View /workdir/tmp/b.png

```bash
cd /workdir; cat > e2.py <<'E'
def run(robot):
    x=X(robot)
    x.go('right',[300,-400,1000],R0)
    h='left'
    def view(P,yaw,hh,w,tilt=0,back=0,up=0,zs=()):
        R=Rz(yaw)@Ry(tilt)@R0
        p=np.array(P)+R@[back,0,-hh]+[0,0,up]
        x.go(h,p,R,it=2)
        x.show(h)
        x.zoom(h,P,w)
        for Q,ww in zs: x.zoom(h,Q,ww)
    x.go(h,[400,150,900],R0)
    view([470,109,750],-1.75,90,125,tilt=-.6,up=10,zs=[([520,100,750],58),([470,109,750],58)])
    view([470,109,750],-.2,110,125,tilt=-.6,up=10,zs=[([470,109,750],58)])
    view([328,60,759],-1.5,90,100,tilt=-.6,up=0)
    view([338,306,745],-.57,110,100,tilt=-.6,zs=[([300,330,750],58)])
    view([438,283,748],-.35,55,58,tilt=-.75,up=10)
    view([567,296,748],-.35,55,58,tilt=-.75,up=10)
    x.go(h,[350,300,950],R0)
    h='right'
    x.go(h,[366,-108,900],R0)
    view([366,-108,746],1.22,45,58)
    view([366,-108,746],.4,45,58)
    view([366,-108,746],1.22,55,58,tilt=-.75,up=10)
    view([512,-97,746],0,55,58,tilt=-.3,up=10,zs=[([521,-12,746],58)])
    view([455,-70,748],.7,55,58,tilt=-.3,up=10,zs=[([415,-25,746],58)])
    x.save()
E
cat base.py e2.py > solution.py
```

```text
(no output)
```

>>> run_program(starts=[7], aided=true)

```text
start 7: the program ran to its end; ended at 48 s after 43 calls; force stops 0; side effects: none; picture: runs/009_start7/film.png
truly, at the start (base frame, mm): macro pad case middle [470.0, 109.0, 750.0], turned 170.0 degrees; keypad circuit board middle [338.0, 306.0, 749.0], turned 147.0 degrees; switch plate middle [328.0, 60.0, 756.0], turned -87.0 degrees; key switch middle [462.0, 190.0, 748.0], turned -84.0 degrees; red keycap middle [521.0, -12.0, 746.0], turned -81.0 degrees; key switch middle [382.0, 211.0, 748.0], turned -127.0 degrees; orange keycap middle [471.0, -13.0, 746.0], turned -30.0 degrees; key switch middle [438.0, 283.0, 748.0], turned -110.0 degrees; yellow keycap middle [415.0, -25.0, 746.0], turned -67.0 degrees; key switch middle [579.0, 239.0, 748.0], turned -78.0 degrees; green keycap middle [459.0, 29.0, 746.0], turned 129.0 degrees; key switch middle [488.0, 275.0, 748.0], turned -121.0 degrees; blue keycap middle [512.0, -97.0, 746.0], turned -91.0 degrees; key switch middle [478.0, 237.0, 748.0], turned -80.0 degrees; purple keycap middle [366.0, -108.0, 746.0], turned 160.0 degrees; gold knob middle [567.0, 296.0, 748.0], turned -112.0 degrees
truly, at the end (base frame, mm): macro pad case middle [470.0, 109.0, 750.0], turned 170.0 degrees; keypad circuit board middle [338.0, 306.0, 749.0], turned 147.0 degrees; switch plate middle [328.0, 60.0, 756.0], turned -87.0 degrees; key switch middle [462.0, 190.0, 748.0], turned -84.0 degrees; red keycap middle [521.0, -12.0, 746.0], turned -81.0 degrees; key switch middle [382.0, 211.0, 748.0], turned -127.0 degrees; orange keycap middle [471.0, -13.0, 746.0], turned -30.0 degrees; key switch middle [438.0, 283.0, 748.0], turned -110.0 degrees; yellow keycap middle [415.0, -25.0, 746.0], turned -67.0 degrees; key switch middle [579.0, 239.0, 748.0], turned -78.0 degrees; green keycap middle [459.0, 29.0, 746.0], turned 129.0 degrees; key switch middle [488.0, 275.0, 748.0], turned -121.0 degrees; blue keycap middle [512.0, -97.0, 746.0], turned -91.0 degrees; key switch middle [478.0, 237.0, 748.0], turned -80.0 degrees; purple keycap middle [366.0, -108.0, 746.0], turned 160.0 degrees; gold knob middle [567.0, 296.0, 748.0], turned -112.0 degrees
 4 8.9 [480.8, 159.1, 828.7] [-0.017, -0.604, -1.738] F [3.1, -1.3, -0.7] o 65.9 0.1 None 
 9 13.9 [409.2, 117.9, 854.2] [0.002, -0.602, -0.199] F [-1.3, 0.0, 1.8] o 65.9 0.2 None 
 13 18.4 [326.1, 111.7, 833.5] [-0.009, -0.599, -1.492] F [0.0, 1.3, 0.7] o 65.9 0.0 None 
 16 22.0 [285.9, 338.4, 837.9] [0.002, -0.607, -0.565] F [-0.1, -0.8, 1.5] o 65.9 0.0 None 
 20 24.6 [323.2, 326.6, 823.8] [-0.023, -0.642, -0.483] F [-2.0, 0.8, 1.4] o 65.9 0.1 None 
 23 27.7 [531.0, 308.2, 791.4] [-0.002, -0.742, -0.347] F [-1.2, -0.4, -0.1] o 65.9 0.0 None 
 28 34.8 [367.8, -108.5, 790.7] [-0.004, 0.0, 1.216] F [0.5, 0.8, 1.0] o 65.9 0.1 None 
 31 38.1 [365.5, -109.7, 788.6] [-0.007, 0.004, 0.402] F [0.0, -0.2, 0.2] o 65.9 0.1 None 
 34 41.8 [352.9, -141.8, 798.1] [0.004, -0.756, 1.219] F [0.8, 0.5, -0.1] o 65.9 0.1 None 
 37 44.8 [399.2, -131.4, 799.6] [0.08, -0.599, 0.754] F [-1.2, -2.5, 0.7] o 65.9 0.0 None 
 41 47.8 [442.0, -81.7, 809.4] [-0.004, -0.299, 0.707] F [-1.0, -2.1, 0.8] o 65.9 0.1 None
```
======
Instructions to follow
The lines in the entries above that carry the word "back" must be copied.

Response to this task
    def view(P,yaw,hh,w,tilt=0,back=0,up=0,zs=()):
        p=np.array(P)+R@[back,0,-hh]+[0,0,up]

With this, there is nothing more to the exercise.